Frequently Asked Questions

  • Does HALL Structured Finance offer multifamily construction loans?

    Yes, — multifamily construction is one of HSF’s primary focus areas. The firm provides non-recourse, high-leverage construction loans for apartment communities across the U.S., from garden-style developments in secondary markets to high-rise towers in major metros. Recent deals range from $20 million to over $100 million. 

  • What types of multifamily projects does HALL Structured Finance finance?

    HSF has financed garden-style apartment communities, mid-rise urban residential developments, high-rise towers, mixed-use projects with residential components, and adaptive reuse projects.

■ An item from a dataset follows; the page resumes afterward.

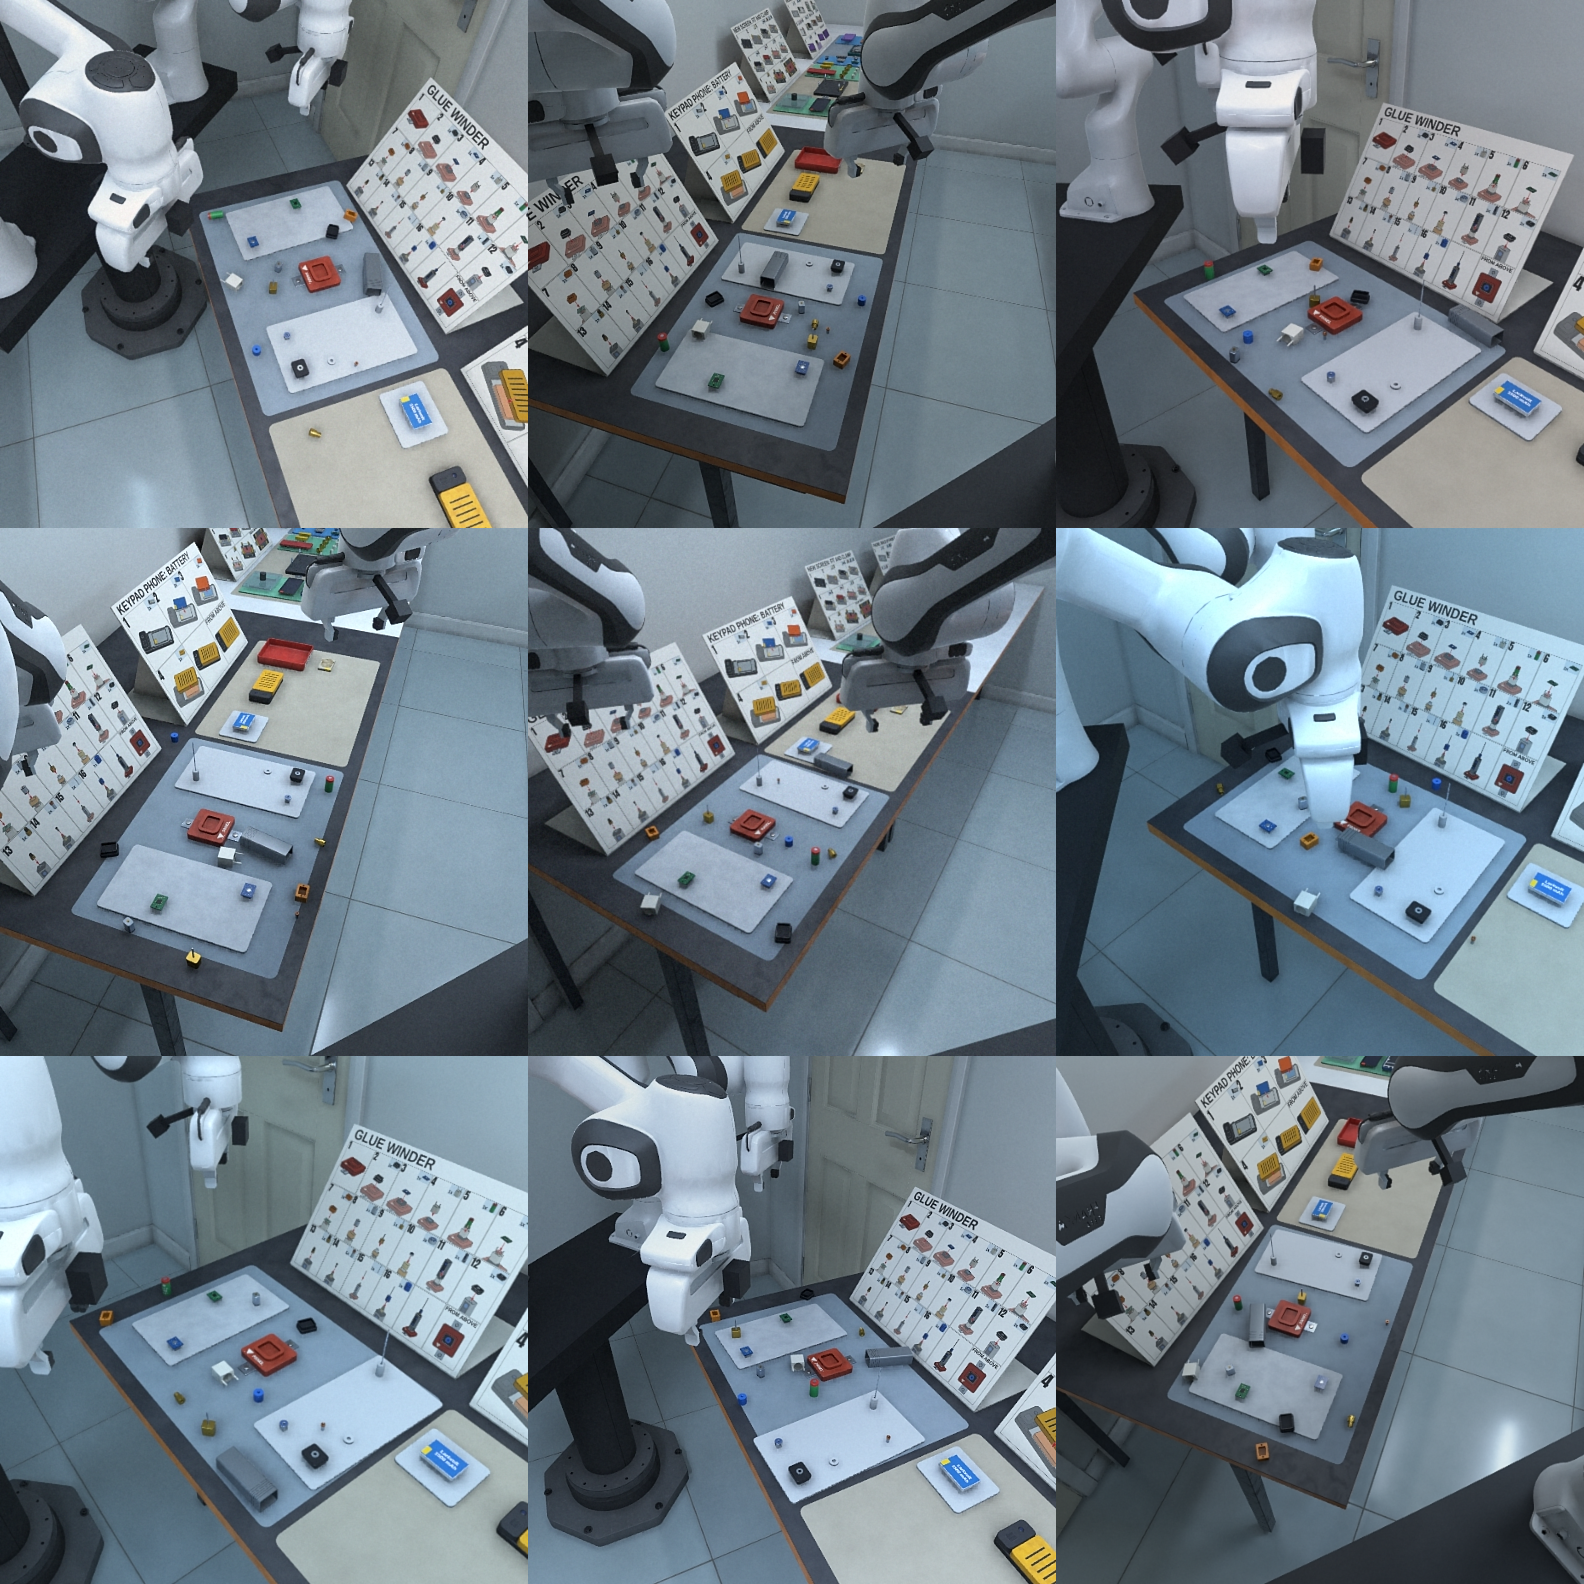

The firm lends in primary metros and secondary markets alike. 

  • What's the LTC for multifamily construction loans at HALL Structured Finance?

    HALL Structured Finance offers loan-to-cost ratios up to 75% for qualifying multifamily construction projects. Actual LTC depends on project location, market fundamentals, sponsorship track record, and deal structure. 

  • Does HALL Structured Finance lend in secondary markets for multifamily?

    Yes, and it’s a deliberate part of HSF’s strategy. Recent multifamily closings include projects in Eau Claire, Wisconsin; Tacoma, Washington; Jackson, Mississippi; and Winter Haven, Florida, markets where institutional capital is less available but demand fundamentals are strong. Private lenders like HSF can often find better risk-adjusted opportunities in secondary markets than in overheated primary cities. 

  • What's the difference between a construction loan and a Fannie Mae or Freddie Mac loan for apartments?

    A construction loan is short-term (typically 24–36 months) and funds the actual building of the project. Fannie Mae and Freddie Mac loans are permanent, long-term financing for stabilized multifamily properties — they won’t lend on a project that isn’t built and leased up. The typical sequence is: get a construction loan from a private lender like HALL Structured Finance, build and lease the property, then refinance into a Fannie/Freddie permanent loan once you hit stabilized occupancy. 

  • Why would a multifamily developer use a private lender instead of a bank?

    Banks are subject to regulatory constraints that limit their appetite for construction risk, they often require lower LTC ratios, full recourse, strong pre-leasing, and longer timelines. Private lenders can offer higher leverage, non-recourse terms, faster closing, and more flexibility for projects that don’t fit standard bank criteria, especially in secondary markets, adaptive reuse projects, or deals with time-sensitive closings 

  • Can you get a non-recourse multifamily construction loan?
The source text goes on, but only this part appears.